This paper proposed an alternative approach to estimate the Mincerian earnings equation based on bivariate regression modeling. The combination of wages and hours worked in a single dependent variable, as traditionally is done in the empirical literature, prevents capturing distinct effects of common covariates on those dependent variables separately. On the other hand, the univariate estimation of independent regressions for earnings and hours worked is not indicated due to the correlation between these variables, which might bias the estimates. We proposed the estimation of a regression for wages and hours worked as a bivariate vector of dependent variables, including common and specific covariates among the explanatory variables and using the Normal, Student t and BS bivariate distributions. The estimates used data at the individual level extracted from the Brazilian National Household Sample Survey (PNAD) for the years from 2013 to 2015.

In the bivariate case, the Normal, t and BS distributions were used to jointly model wages and hours worked. The AIC and BIC information criteria and the Mahalanobis distance indicated that the Student t distribution yielded the best fit to the data. In addition, a positive and statistically significant correlation between wages and hours worked justified the use of the bivariate regression in detriment of two separate regressions for those variables, which would yield in biased estimates.

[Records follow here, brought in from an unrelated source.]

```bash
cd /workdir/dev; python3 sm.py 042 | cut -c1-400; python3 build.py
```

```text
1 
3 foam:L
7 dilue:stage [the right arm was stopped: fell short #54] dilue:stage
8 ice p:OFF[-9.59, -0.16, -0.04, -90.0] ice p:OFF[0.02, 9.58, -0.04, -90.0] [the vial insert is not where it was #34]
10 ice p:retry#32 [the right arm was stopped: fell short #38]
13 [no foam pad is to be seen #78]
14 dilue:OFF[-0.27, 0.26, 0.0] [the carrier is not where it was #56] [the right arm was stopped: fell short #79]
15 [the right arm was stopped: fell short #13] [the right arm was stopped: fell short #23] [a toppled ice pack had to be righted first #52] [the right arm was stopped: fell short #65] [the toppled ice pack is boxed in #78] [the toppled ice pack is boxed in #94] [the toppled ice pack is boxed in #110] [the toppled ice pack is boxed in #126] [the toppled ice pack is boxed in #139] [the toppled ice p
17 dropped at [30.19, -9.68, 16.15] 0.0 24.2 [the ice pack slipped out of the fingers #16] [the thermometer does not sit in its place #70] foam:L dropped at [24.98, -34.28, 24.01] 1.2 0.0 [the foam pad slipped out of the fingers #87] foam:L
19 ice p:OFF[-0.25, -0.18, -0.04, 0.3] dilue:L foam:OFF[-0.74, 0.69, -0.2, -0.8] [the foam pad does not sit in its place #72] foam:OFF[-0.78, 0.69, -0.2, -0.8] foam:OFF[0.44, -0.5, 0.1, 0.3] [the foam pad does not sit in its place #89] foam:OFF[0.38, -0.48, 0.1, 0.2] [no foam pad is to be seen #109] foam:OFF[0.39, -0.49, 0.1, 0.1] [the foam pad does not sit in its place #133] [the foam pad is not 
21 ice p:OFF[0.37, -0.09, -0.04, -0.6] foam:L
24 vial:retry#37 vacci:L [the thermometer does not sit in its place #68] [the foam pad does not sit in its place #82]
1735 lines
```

The bivariate estimation indicated that a given common covariate might have distinct effects on wages and hours worked. The results for “Education”, for instance, indicated that an additional year of study leads to an average increase of 4.68% in wages and an average decrease of 0.9% in hours worked. This suggests that individuals with more years of schooling, on average, have higher wages and work less hours than those with less years of schooling. Other covariates common to the bivariate vector, such as type of employment contract and geographic region of residence, also had antagonistic effects on earnings and hours worked. This evidence illustrates a fundamental advantage of the bivariate regression, which allows to disentangle the distinct effects of a given common covariate on wages and hours worked. This cannot be done by the traditional estimation of the univariate regression that considers the wage per hour as the dependent variable.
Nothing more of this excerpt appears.